Sometimes those patterns are correct.

Sometimes they only sound correct.


Mistake 2: Thinking higher temperature means “better”

Higher temperature means:

  • more variety

  • not necessarily more quality


Mistake 3: Ignoring training data

The AI’s behavior is deeply connected to what it learned from.

Training data shapes the weights.

Weights shape the outputs.


Mistake 4: Thinking weights are knowledge

Weights are not facts.

They are learned importance values.

That’s a huge difference.


Mental Model

Here’s the clearest way to think about this lesson:

Weights

= importance signals

Training

= adjusting those signals over time

Temperature

= creativity level

Top-p

= how many choices the AI considers

Together, these shape how the AI generates responses.


Practice Thinking

Try thinking through these carefully:

  1. Why might low temperature work better for coding tasks?
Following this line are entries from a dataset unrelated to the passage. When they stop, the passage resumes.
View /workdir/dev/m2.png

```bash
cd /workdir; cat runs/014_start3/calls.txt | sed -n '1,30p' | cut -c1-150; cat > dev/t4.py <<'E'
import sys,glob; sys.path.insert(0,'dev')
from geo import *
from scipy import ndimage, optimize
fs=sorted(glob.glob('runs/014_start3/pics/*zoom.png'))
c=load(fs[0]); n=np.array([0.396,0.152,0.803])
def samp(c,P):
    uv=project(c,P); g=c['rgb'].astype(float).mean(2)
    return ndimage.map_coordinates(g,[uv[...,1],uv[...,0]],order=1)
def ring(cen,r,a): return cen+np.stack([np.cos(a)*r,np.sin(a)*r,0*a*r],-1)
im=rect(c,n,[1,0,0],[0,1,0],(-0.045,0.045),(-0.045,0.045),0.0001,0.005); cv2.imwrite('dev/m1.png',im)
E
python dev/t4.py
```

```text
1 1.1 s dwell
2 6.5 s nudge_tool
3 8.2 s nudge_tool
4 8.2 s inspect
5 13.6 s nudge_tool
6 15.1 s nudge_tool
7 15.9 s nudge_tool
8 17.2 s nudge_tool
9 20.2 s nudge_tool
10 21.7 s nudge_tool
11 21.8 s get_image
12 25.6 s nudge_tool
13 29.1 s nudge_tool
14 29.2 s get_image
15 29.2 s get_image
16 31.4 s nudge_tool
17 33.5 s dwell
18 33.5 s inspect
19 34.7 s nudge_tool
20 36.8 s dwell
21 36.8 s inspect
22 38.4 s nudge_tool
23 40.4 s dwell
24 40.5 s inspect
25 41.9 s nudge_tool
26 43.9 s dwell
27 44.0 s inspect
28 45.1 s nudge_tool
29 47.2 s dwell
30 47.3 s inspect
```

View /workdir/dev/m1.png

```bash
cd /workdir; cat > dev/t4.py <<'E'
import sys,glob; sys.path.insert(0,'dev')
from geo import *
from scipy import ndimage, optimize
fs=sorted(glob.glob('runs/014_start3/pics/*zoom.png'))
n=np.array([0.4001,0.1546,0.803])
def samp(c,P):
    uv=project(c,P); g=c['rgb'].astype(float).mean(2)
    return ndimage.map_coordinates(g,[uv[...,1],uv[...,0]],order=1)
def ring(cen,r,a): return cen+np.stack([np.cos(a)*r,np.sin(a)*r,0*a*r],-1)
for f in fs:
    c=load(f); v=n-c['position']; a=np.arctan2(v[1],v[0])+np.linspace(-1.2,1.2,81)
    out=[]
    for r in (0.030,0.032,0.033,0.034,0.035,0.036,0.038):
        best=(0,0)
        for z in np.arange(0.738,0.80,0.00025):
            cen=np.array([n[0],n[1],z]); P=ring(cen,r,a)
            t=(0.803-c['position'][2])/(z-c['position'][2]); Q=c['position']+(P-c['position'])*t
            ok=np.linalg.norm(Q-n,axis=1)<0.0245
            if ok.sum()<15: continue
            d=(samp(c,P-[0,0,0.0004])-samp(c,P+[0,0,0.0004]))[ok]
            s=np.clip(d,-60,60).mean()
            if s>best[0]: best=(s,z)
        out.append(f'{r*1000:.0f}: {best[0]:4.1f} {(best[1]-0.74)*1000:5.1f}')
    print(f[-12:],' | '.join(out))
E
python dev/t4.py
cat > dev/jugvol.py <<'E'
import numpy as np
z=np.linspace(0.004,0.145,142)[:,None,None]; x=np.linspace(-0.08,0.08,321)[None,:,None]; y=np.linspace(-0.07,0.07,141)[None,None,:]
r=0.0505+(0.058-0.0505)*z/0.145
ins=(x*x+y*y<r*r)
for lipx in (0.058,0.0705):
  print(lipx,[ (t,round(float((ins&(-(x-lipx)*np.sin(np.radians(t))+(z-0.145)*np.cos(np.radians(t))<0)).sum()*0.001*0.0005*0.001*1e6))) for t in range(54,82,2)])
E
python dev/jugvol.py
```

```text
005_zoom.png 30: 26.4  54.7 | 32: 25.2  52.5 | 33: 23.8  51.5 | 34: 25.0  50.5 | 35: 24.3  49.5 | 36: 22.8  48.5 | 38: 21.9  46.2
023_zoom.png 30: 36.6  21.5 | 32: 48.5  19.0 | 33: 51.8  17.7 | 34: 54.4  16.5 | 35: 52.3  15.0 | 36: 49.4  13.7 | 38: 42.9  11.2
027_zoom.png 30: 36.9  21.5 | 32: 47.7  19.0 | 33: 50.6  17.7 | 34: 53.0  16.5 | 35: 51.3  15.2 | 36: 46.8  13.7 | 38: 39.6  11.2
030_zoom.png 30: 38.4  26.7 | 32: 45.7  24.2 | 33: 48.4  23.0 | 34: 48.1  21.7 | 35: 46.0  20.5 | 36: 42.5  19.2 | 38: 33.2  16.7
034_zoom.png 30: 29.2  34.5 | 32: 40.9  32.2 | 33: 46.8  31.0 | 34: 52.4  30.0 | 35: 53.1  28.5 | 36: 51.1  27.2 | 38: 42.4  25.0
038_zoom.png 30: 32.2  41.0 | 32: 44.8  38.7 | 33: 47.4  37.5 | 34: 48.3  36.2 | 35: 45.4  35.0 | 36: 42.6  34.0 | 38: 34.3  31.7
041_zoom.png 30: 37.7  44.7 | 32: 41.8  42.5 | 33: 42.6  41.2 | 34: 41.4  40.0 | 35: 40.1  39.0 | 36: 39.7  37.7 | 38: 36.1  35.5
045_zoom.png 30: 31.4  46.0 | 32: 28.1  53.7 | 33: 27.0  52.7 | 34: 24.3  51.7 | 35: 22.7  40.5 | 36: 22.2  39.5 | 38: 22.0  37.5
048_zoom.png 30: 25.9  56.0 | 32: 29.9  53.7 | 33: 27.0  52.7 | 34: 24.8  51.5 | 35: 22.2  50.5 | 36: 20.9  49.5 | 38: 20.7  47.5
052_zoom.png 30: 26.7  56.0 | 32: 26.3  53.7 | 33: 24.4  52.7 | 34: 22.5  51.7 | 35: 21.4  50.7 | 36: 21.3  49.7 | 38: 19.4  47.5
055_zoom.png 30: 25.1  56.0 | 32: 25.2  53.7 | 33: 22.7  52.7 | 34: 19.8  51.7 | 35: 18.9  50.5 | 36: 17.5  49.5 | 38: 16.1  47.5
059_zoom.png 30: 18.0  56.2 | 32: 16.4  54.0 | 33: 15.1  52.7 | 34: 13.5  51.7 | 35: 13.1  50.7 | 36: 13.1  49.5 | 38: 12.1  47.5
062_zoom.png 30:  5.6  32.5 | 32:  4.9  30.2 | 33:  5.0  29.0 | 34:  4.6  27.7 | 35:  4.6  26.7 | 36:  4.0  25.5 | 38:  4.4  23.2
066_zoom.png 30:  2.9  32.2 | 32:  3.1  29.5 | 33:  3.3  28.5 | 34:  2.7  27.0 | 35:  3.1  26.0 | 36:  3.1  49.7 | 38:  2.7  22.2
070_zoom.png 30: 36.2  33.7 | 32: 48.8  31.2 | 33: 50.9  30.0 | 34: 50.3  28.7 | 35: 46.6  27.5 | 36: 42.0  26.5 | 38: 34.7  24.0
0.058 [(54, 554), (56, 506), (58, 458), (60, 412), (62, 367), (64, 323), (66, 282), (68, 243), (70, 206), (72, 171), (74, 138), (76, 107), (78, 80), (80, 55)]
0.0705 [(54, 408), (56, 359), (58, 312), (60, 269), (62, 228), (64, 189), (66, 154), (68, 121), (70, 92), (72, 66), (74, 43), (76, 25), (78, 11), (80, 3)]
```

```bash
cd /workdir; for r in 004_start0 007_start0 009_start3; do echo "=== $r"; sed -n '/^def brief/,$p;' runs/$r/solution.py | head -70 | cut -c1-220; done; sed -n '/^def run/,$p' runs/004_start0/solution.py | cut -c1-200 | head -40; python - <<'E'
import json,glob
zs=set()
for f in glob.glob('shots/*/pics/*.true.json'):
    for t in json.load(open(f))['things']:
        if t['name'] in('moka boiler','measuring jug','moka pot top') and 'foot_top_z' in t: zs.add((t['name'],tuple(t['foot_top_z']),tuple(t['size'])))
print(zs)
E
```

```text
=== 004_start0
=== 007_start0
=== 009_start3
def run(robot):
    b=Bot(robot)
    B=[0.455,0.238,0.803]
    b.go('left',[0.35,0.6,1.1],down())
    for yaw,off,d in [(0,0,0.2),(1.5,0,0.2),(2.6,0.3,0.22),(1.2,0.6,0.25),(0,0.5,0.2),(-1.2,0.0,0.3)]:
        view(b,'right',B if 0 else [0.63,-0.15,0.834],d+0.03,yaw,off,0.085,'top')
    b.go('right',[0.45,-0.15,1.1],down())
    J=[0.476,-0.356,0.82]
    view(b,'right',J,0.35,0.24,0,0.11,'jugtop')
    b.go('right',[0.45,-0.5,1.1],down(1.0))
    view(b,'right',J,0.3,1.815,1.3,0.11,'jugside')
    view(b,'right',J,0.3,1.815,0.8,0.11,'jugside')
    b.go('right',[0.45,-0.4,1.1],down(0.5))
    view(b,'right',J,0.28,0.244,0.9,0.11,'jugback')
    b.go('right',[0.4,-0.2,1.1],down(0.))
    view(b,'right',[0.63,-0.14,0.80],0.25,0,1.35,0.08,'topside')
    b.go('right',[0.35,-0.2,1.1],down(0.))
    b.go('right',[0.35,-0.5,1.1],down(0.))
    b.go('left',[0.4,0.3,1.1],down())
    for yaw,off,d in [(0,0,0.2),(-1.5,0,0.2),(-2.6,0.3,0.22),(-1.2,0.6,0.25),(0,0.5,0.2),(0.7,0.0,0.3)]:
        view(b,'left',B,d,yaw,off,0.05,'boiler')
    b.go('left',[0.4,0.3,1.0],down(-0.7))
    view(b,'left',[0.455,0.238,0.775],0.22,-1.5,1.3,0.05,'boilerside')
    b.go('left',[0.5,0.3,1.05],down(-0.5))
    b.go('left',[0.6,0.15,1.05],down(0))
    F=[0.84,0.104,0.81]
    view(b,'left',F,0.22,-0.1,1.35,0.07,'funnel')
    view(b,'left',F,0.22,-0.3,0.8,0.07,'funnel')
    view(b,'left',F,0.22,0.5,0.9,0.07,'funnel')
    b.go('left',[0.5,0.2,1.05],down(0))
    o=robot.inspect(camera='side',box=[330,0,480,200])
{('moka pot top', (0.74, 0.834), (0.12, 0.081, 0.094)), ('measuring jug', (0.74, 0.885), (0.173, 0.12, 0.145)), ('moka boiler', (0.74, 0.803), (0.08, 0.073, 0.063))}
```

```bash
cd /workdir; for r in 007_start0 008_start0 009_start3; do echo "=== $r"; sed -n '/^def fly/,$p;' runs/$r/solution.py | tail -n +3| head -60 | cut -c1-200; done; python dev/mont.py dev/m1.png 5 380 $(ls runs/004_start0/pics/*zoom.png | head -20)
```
  2. Why could high temperature produce more interesting stories?

  3. What happens if an AI trains on biased information?

  4. Why can AI sound convincing while being wrong?

  5. How are weights different from human understanding?

Do not rush these questions.

These are the kinds of ideas that separate surface-level understanding from real understanding.


Key Takeaways

  • Weights determine how important patterns are inside a neural network

  • AI learns by adjusting weights during training

  • Training data strongly shapes AI behavior

  • AI predicts patterns rather than truly understanding meaning

  • Temperature controls creativity and randomness

  • Top-p controls how many possible words the AI considers

  • Different parameter settings create different styles of output


What’s Next

At this point, you now understand three foundational ideas behind modern AI:

  • embeddings represent meaning

  • layers transform information

  • weights and parameters shape outputs

This is the core pipeline behind many AI systems.

And once you understand these foundations, AI stops feeling mysterious.

You start seeing it for what it really is:

A very large pattern-learning system built from mathematics, probabilities, and massive amounts of data.